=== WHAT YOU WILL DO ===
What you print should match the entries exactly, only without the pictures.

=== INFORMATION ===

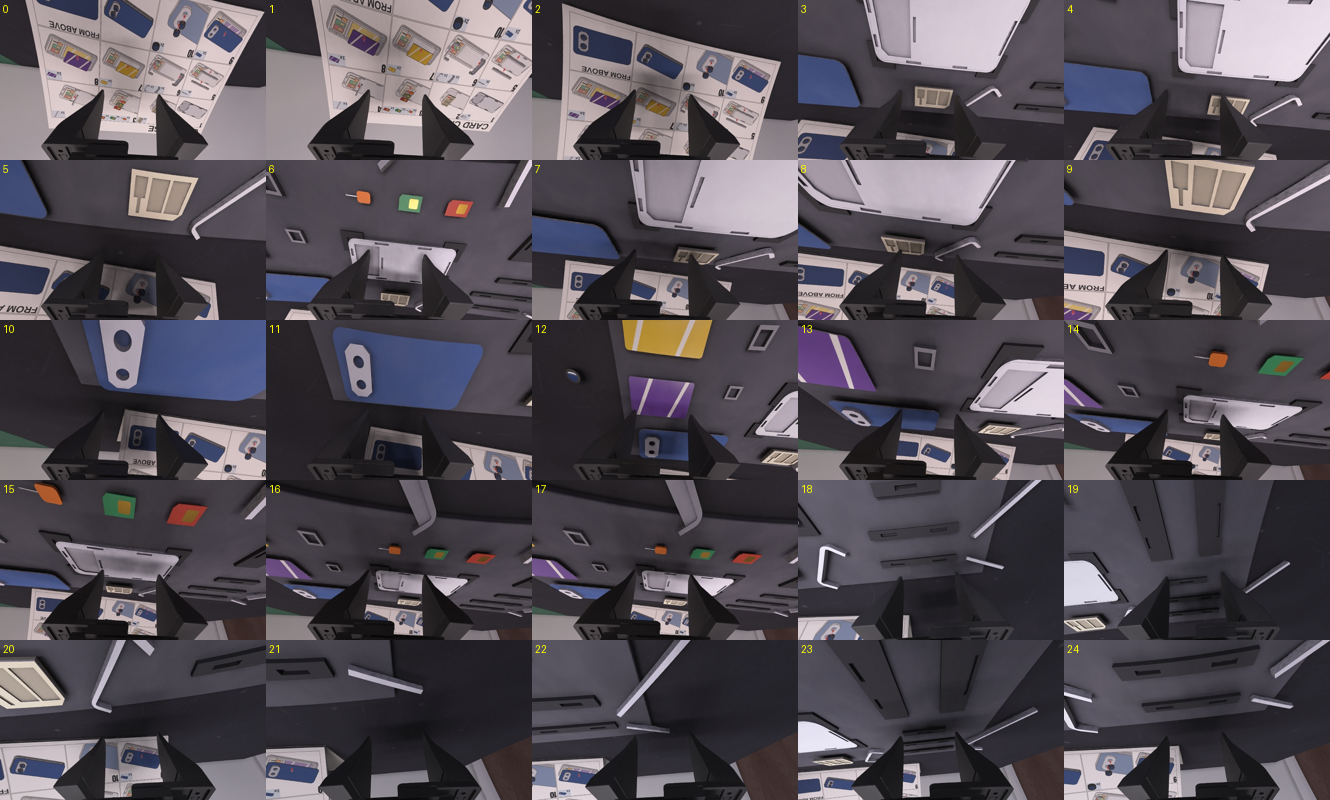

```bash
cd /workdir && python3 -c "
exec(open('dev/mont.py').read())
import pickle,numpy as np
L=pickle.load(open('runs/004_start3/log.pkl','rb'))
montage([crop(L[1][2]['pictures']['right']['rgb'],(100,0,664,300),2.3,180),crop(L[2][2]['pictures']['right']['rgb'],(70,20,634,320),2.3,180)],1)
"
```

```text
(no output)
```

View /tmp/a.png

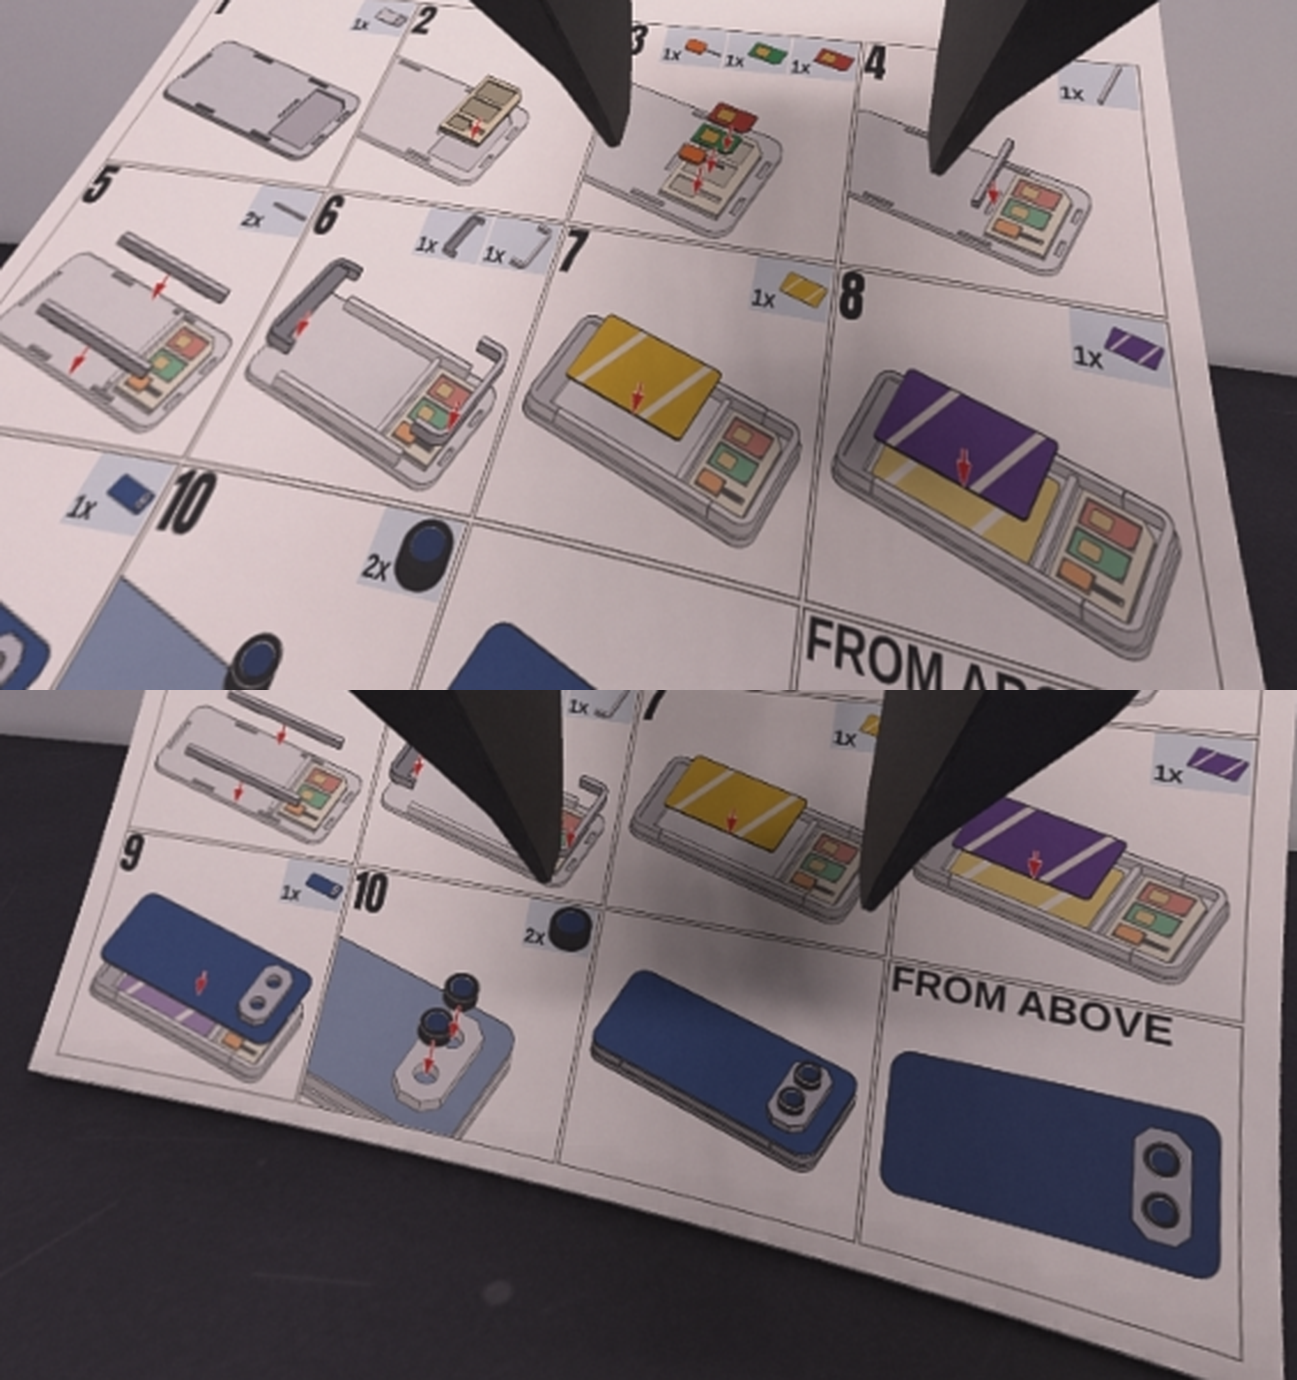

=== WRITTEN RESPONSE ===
```bash
cd /workdir && python3 -c "
exec(open('dev/mont.py').read())
import pickle,numpy as np
L=pickle.load(open('runs/004_start3/log.pkl','rb'))
montage([crop(L[1][2]['pictures']['right']['rgb'],(100,0,664,300),2.3,180),crop(L[2][2]['pictures']['right']['rgb'],(70,20,634,320),2.3,180)],1)
"
```

```text
(no output)
```

View /tmp/a.png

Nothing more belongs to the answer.